L'ancien joueur tessinois, élu il y a tout juste un an face à Thabo Sefolosha, a présenté au siège de l'instance sa vision stratégique. Le chantier est énorme, il ne s'en cache pas. "Le basket suisse connaît des difficultés, mais je vais tout faire pour qu'il progresse. Les moyens existent", a-t-il assuré en préambule.
De la base à l'élite en passant par la relève, Andrea Siviero a passé en revue toutes les couches de la communauté du basket suisse. Le but sur le plan sportif: parvenir à élever le niveau moyen des championnats de Suisse de 1re division (messieurs et dames). "Le niveau moyen n'est actuellement pas assez bon", concède-t-il.
Diplômé en économie politique et en gestion d'entreprise, titulaire d'un doctorat en économie, l'ancien président d'Union Neuchâtel a également répété son objectif ultime sur le plan financier: "On doit créer une économie du basket suisse, afin de générer nos propres revenus, de créer des postes de travail pour les joueurs, les coaches, les arbitres", explique-t-il.
Elargir la base
Ex-joueur de LNA et ex-dirigeant, Andrea Siviero connaît parfaitement toute la difficulté de mener une "vraie" carrière de basketteur et surtout de basketteuse en Suisse. "Il faut que les joueurs puissent gagner suffisamment pour considérer que c'est un job intéressant en Suisse", souligne-t-il.
Première étape pour que l'élite du basket helvétique dans son ensemble profite d'une telle évolution, "il faut élargir la base", explique-t-il. "Nous devons attirer plus de jeunes, plus de femmes et plus de joueurs alémaniques. Le potentiel est immense en Suisse allemande, tant au niveau du nombre de joueurs potentiels qu'à celui des sponsors", rappelle-t-il.
"Tout le monde parle depuis de longues années des problèmes d'infrastructures du basketball suisse. Il est temps d'agir. En Suisse, on a deux clubs structurés de manière professionnelle, les deux sont à Fribourg", soit Olympic chez les messieurs et Elfic chez les dames. "Ce n'est pas pour rien que ce sont eux qui gagnent des titres", souffle-t-il.

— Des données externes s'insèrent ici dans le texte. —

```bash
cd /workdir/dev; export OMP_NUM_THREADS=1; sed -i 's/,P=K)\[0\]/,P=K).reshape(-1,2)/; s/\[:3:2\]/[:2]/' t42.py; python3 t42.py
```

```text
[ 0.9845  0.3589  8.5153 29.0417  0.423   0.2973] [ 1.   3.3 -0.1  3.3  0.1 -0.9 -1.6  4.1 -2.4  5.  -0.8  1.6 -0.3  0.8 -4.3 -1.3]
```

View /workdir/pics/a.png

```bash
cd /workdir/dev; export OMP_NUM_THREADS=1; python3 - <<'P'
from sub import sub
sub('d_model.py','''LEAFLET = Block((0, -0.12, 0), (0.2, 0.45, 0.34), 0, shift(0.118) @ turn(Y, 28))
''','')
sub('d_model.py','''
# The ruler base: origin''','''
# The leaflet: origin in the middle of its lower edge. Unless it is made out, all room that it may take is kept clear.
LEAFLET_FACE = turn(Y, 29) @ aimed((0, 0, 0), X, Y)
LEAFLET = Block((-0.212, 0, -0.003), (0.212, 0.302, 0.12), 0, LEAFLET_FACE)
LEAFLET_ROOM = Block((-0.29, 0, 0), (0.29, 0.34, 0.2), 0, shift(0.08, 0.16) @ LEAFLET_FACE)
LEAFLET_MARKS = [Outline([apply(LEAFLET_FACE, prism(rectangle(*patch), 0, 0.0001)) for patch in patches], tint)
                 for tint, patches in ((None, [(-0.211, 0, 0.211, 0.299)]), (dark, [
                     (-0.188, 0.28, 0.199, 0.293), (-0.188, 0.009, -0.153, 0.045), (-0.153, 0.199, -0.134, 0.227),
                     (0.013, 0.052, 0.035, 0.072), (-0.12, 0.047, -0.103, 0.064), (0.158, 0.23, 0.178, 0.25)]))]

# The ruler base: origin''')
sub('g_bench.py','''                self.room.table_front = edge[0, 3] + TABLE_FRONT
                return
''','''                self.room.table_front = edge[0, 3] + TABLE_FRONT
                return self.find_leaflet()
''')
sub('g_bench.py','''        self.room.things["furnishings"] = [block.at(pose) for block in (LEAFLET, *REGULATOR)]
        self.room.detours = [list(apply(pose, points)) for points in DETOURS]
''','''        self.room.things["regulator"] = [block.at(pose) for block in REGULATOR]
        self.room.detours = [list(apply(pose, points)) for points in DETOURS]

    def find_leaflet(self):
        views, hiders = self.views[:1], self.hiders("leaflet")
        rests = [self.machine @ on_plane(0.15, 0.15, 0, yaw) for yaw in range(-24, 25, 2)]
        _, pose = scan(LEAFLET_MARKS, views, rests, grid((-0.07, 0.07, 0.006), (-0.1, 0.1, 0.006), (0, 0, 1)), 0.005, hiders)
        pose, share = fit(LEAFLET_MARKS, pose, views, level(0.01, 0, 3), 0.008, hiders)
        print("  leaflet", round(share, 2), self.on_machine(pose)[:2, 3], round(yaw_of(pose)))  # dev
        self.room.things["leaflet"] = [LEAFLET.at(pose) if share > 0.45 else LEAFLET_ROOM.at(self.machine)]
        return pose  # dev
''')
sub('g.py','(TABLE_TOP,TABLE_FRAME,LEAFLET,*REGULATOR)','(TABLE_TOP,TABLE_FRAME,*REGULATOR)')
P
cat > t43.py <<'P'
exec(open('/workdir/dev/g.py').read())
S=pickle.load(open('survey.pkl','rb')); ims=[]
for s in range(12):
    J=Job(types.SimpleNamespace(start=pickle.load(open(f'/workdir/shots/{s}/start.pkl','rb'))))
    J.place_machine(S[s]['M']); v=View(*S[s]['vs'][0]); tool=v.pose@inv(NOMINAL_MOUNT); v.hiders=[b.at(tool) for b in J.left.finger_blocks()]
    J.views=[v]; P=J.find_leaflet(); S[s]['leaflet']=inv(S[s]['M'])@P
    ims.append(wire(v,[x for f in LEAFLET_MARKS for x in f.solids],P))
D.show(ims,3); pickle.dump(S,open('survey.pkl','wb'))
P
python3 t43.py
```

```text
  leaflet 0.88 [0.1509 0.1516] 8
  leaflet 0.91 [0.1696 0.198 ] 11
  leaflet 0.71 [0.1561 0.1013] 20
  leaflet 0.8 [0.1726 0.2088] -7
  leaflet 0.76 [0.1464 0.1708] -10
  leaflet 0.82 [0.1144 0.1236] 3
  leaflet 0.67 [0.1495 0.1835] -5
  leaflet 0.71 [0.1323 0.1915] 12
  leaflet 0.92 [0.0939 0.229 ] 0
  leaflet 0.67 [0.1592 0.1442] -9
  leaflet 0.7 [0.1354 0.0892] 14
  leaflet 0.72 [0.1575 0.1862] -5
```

Le CNBS à Macolin dès 2025
Conscient qu'il n'y a pas de formule magique ou "de bouton à presser", que les beaux discours restent des discours, Andrea Siviero a tenu à montrer que, bien qu'il n'ait pris les rênes que cet été officiellement, les premiers signes de cette réforme sont bien réels. Au niveau administratif aussi, puisqu'il a déjà réduit le nombre de membres du Conseil d'administration de 14 à 10.
Au niveau sportif, une décision majeure a déjà été prise. Le Centre national (CNBS), dont l'équipe-phare évolue en LNB, déménagera l'an prochain de Lausanne à Macolin, au coeur de la grande famille du sport helvétique. "Il est actuellement trop excentré. A Macolin, les gamins pourront étudier dans leur langue, et dans une école publique qui plus est", souligne Andrea Siviero.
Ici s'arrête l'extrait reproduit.